ISIS is pushed back, but there is no end to terror in sight.

Jo’s analysis has proven true: fail to protect civilians and we fail by every other measure.

• Where are we now?

Jo would have been utterly disappointed to see that her calls for a no-bombing zone and aid drops, including in her last speech as an MP, were ignored.

The UK has stood by as residents of cities such as Daraya and East Aleppo were forced from their homes by starvation sieges and air attacks.

She would have been horrified by the chemical attack on the city of Khan Sheihoun in April, and by the continued daily bombardment of hospitals and residential areas by Assad and Putin, most recently in Daraa.

What would she have thought of the US strike in response to the chemical attack?

She did call for the UK to use the threat of just such a targeted response as a deterrent, not just against chemical attacks but against all bombing of civilians.
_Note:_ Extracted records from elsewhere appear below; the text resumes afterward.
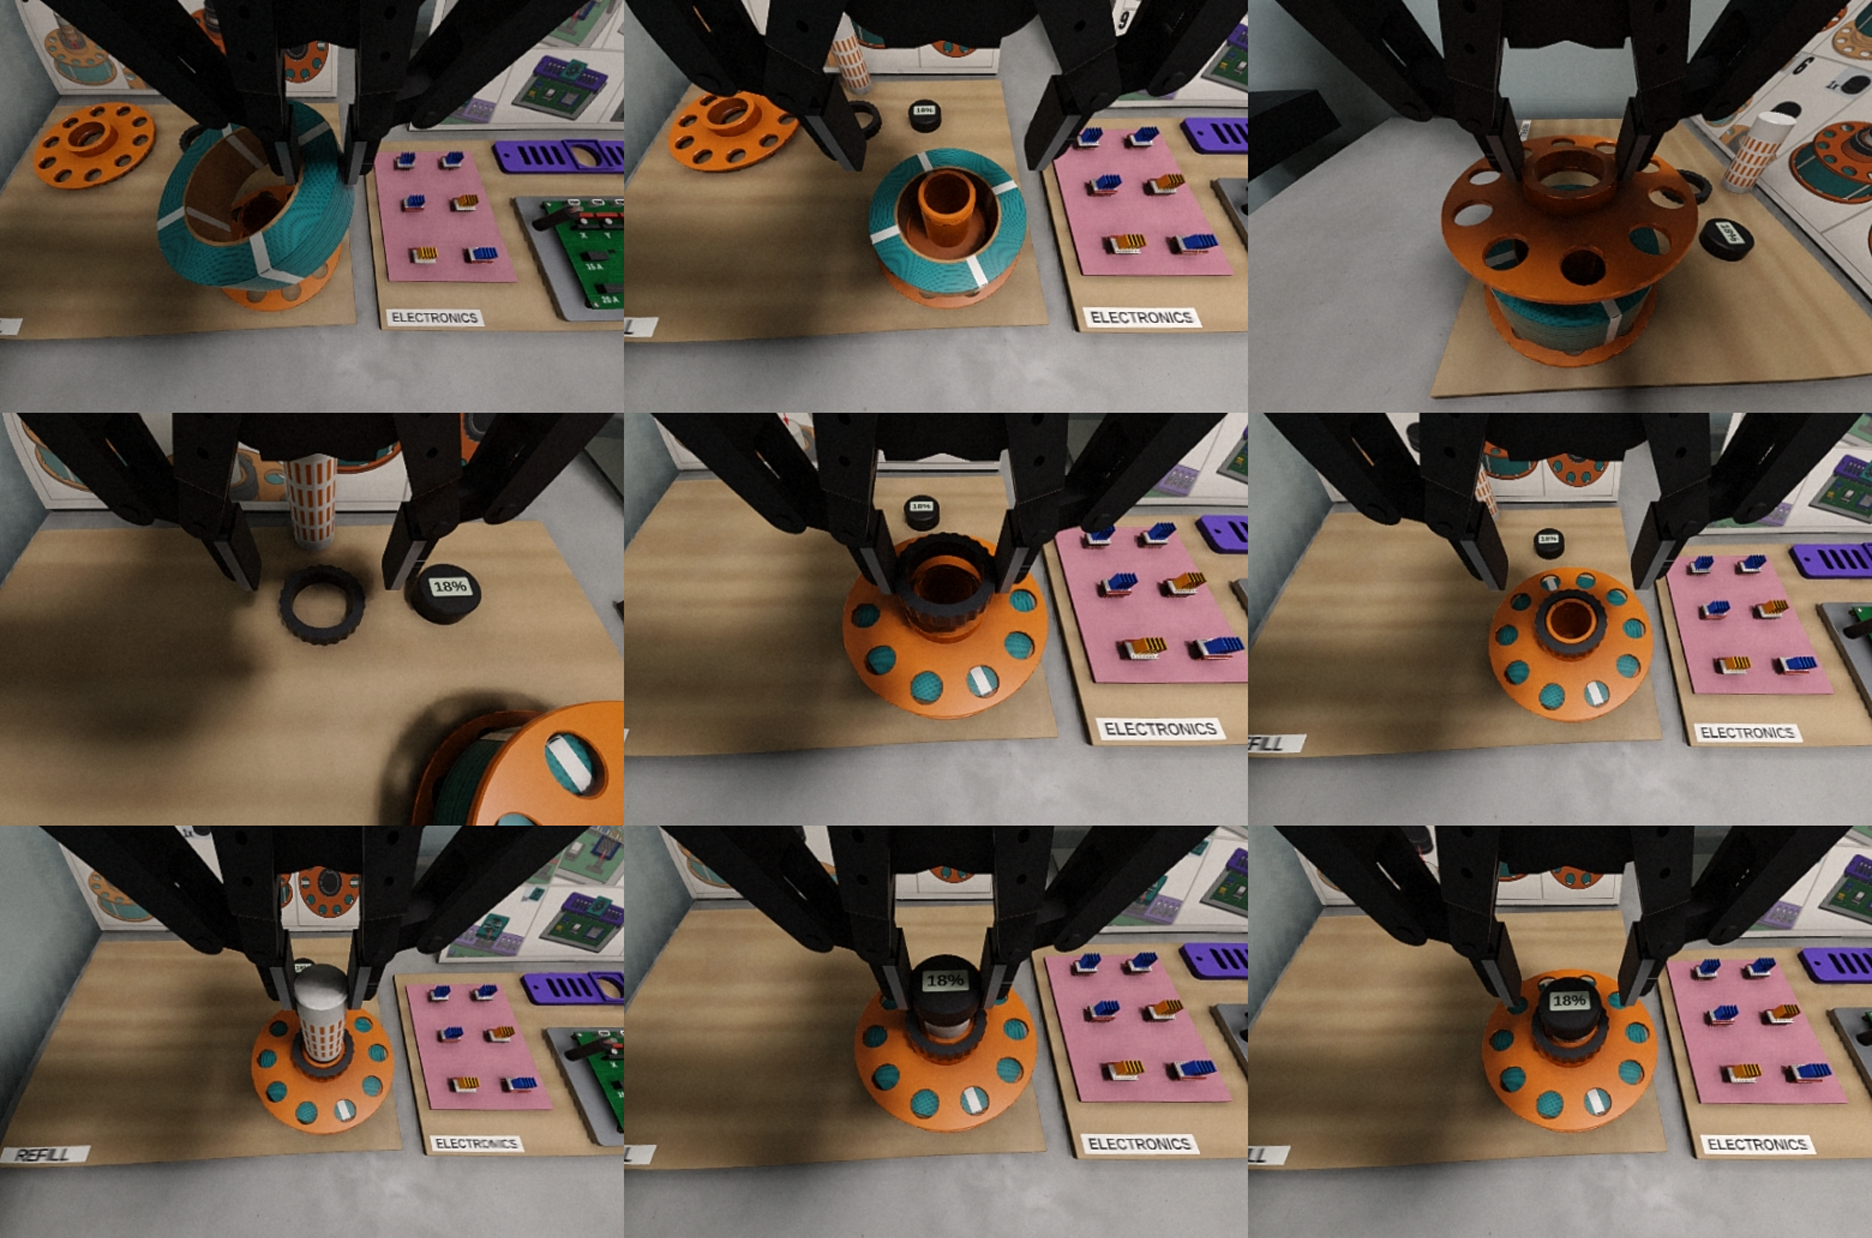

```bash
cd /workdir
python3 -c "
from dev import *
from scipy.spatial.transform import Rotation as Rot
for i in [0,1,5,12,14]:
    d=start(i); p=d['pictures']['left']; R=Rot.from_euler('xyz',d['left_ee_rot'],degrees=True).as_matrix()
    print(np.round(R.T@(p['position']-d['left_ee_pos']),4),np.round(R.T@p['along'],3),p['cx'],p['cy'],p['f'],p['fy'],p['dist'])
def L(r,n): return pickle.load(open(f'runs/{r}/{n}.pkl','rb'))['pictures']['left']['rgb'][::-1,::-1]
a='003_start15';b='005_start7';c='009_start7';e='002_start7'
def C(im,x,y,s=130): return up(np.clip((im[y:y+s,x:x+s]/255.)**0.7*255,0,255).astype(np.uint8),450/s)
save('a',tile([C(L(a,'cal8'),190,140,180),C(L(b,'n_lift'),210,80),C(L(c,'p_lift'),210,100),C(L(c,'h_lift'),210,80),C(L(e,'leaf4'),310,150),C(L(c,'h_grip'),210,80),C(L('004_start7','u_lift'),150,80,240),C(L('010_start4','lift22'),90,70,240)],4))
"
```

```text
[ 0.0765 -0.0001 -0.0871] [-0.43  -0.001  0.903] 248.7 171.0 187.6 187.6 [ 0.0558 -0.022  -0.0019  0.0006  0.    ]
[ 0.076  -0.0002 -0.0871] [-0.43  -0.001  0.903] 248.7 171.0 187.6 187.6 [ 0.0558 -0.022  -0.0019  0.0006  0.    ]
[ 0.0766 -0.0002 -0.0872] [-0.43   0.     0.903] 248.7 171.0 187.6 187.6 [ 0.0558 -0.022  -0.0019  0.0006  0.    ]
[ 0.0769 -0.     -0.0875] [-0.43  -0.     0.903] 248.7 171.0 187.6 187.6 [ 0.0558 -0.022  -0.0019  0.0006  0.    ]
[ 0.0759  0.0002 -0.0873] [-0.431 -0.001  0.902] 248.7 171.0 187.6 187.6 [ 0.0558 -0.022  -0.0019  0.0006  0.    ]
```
Her aim would have been to stop the killing, not to stop just one type of weapon.

• Jo’s legacy on Syria

Jo would clearly have found it unacceptable that the International Coalition against ISIS is now itself killing hundreds of civilians in Syria, outpacing even Assad and Russia’s toll in the month of May. The Coalition even reportedly used white phosphorous on the city of Raqqah.

The RAF is not implicated in these escalating killings. But as UK Syrians recently wrote to the Prime Minister, the UK is ‘a major partner in the Coalition, with a British officer as deputy commander, and therefore carries joint responsibility for such actions.’

In the aftermath of her murder, Jo’s brave and passionate work for Syria was praised by UK political leaders from both major parties. The reality, however, is that her legacy on Syria has not been honoured in Westminster.

• Compassion without borders

In reflecting on today’s anniversary, let us renew our commitment to the ideals to which Jo pledged her life.

Let us embrace our diversity as a country and advocate for tolerance. And let us make a fresh start for Syria with civilian protection at the core of our policy.

Let us ensure accountability for our own actions and those of our allies. Let us listen to Syrians, and work for a solution that respects Syrians’ rights and enables them to enjoy a peaceful future in a free Syria.

Jo’s ideals and her compassion were not limited by borders. Let them not limit ours.

Dr Yasmine Nahlawi is Research and Policy Coordinator for Rethink Rebuild Society, a Manchester-based Syrian advocacy and community organisation.

Dr Mohammad Isreb is a member of the Syrian Association of Yorkshire.

Kellie Strom is Secretariat to the Friends of Syria All-Party Parliamentary Group and a member of Syria Solidarity UK.